W środę, 20 listopada przedstawiciele ćmielowskiego samorządu, zarząd Wód Polskich i mieszkańcy gminy Ćmielów spotkali się ponownie nad rzeką Ćmielówką, która w lipcu tego roku zalała mieszkańców Ćmielowa, Grójca i Brzóstowej.
Konferencja, którą zwołała radna Sejmiku Województwa Świętokrzyskiego Jolanta Madioury dotyczyła zakończonej inwestycji oczyszczania 7,5-kilometrowego odcinka koryta rzeki. – Inwestycja kosztowała 98 tysięcy 204 złote. Zostało udrożnione koryto rzeki, wycięto krzewy, z dna pozbyto się roślinności – mówi Justyna Grosiek, kierownik w sprawach utrzymania zlewni w Radomiu.
Choć koryto rzeki Ćmielówki zostało uporządkowane, to mieszkańców niepokoi kwestia jego corocznego utrzymania. – Mamy tak zwane 'Dobre praktyki utrzymania rzek’. One nakazują, żeby nie wyczyszczać w całości roślinności rzecznej. Chodzi tu o ochronę wyjątkowego ekosystemu. Rzeka Ćmielówka niestety przepływa przez kilka chronionych obszarów i to zatrzymuje nas przed bieżącym oczyszczaniem – dodaje Justyna Grosiek.

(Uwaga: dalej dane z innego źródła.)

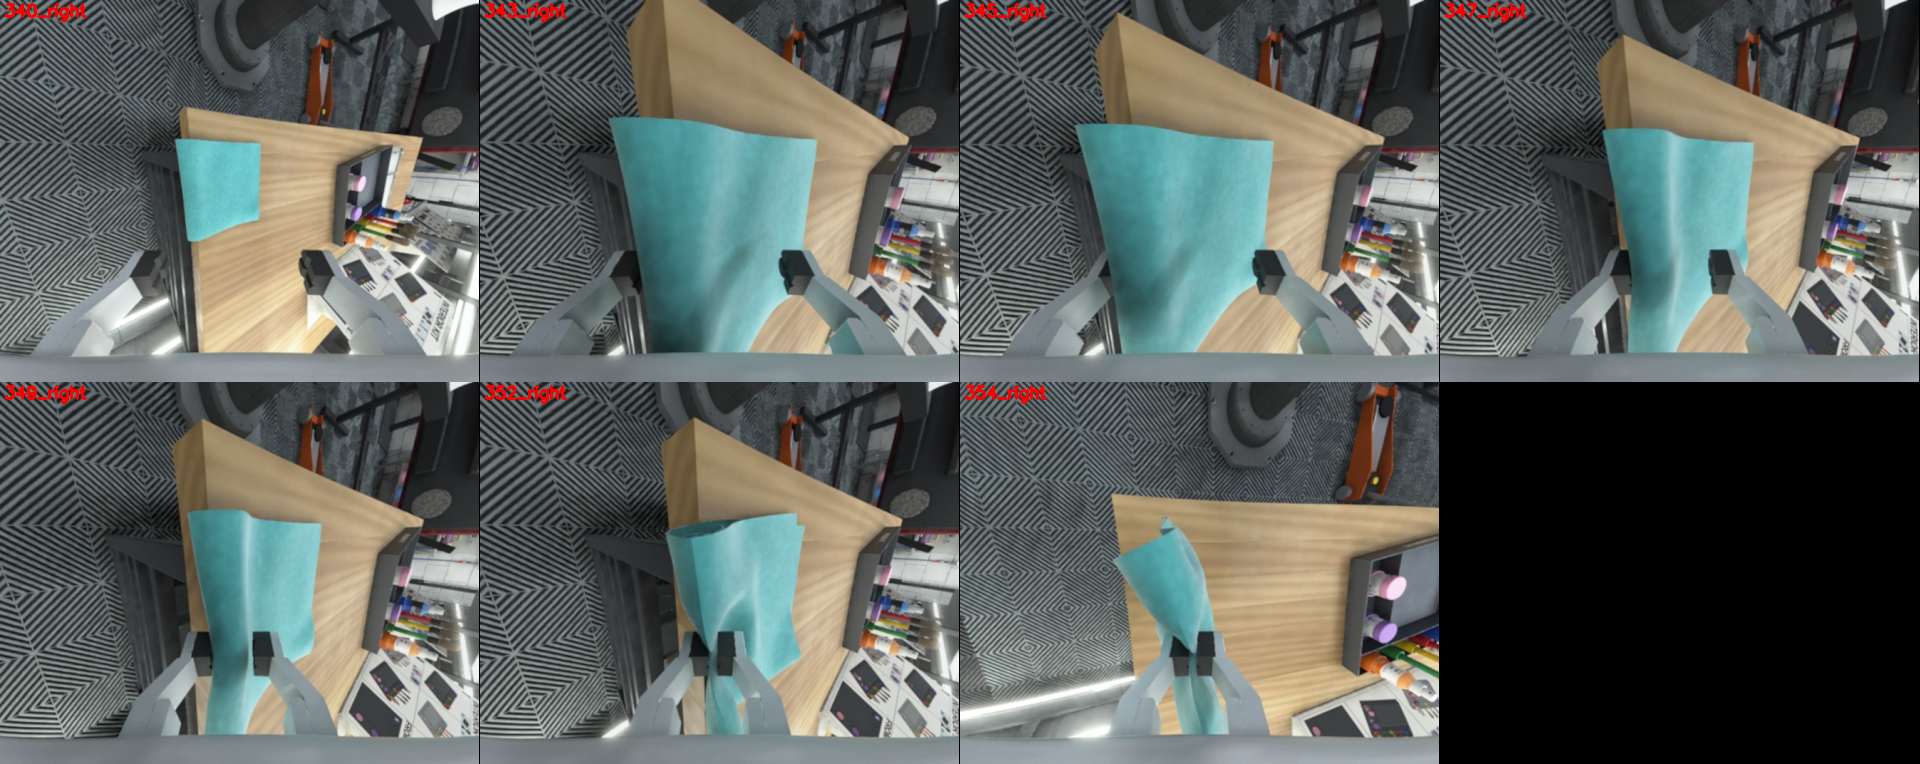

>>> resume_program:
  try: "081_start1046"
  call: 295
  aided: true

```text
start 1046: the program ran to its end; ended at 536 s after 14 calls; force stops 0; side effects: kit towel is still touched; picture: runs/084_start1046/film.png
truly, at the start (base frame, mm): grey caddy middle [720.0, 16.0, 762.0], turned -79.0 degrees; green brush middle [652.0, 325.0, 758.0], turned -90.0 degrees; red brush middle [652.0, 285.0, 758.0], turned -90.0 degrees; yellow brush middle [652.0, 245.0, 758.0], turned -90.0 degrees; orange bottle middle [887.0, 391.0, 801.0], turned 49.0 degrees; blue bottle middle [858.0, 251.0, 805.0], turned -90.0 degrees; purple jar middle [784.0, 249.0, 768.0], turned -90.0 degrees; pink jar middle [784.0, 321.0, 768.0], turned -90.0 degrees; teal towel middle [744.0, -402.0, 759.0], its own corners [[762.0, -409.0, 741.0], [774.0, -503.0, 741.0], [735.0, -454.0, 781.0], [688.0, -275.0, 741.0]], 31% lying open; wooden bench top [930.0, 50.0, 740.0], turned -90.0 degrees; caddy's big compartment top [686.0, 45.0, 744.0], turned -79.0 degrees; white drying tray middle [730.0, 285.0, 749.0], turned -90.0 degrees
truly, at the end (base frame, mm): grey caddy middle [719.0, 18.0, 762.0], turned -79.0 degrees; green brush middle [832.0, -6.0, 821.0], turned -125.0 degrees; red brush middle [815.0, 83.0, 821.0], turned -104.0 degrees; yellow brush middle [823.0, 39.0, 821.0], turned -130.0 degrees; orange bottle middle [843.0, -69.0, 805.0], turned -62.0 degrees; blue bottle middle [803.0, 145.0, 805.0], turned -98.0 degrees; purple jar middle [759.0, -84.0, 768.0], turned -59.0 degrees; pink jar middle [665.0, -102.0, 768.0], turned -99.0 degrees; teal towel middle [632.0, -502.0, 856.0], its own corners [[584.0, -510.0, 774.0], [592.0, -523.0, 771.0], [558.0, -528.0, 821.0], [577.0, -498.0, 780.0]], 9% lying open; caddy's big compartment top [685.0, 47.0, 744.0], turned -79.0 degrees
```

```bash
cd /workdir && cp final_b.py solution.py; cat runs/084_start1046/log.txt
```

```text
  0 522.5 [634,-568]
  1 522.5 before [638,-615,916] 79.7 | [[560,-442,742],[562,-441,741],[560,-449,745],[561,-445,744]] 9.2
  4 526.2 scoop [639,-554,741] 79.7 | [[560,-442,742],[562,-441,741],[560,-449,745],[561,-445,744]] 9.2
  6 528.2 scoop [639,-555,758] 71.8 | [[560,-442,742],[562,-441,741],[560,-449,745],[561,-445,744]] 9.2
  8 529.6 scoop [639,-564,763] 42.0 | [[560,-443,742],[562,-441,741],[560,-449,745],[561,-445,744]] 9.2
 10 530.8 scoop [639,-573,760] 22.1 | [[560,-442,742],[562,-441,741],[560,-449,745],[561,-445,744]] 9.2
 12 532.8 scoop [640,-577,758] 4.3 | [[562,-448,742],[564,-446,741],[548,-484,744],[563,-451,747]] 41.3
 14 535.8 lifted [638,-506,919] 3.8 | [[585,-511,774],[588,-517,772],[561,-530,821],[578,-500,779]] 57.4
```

Zebrani mieszkańcy zwracali również uwagę przedstawicieli Wód Polskich, że zagraża im nie tylko rzeka. – U nas każda ulewa tworzy podtopienia posesji. Występują one nawet 2-3 razy w roku. Prosimy o pomoc, bo naprawdę jesteśmy bezradni. I tu nie chodzi tylko o Ćmielówkę. W Woli Grójeckiej jest źródełko z którego ciągle wycieka woda. Tam również trzeba się tym problemem zająć – mówi Bożena Moskal, mieszkanka Grójca.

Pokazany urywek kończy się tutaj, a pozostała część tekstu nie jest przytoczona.